Hace faltar haber visto muchas emisiones de ‘La Noria’ para estar en condiciones de comprender en toda su dimensión la medida decretada por el Gobierno de reducir de 120 a 110 km/h la velocidad de circulación en autovías y autopistas.
El Gobierno confía en que la medida anunciada ayer permitirá ahorrar gasolina en una cantidad aún por cuantificar, pero que en todo caso será sensiblemente inferior a la que ya ha provocado el descenso en la venta de zippos gracias a la ley antitabaco.
La energía ni se crea ni se destruye, sólo se transforma, sentendió el sabio, que olvidó añadir que también se paga. Una vez más, la auténtica medida de la crisis no nos la da el discurso de los expertos, sino el carácter extravagante de las medidas implantadas para combatirla.
Reducir la velocidad de 120 a 110 nos permitirá llegar puntuales a la jubilación a los 67 años, en lugar de a los 65 y además, con la sensación de haber disfrutado del paisaje más intensamente.
El arte de vivir despacio no garantiza una existencia más longeva, pero al menos nos permitirá excusar nuestra impuntualidad, cuestión que por otra parte carece de importancia dado que tampoco hay ya a dónde ir.

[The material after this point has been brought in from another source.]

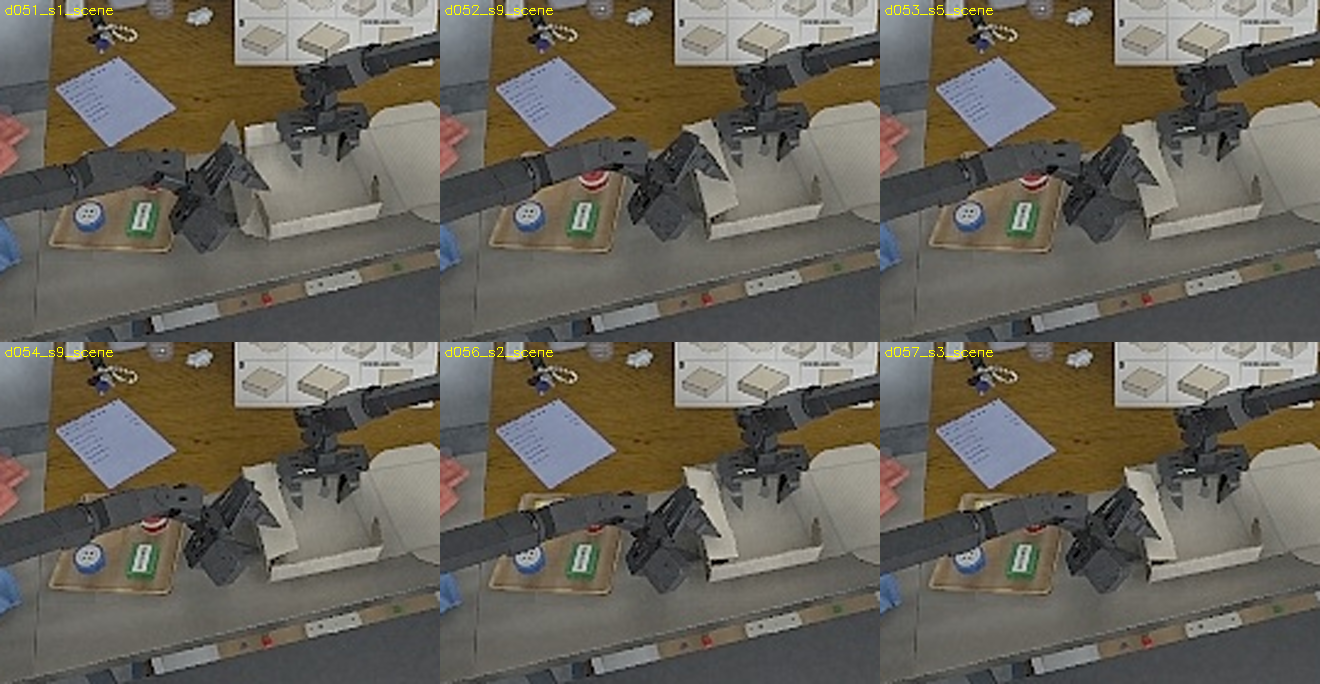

La medida no sólo se sitúa en línea con las nuevas tendencias que apuntan a ingerir con más parsimonia la comida basura que constituye nuestra dieta básica -sin mencionar el término ‘mediterránea’ dado lo revuelto que está el sur de su litoral-, sino que incide en un hecho incontestable: conducir deprisa está pasado de moda. Actualmente, la única velocidad que determina el estatus personal es la de la conexión a internet.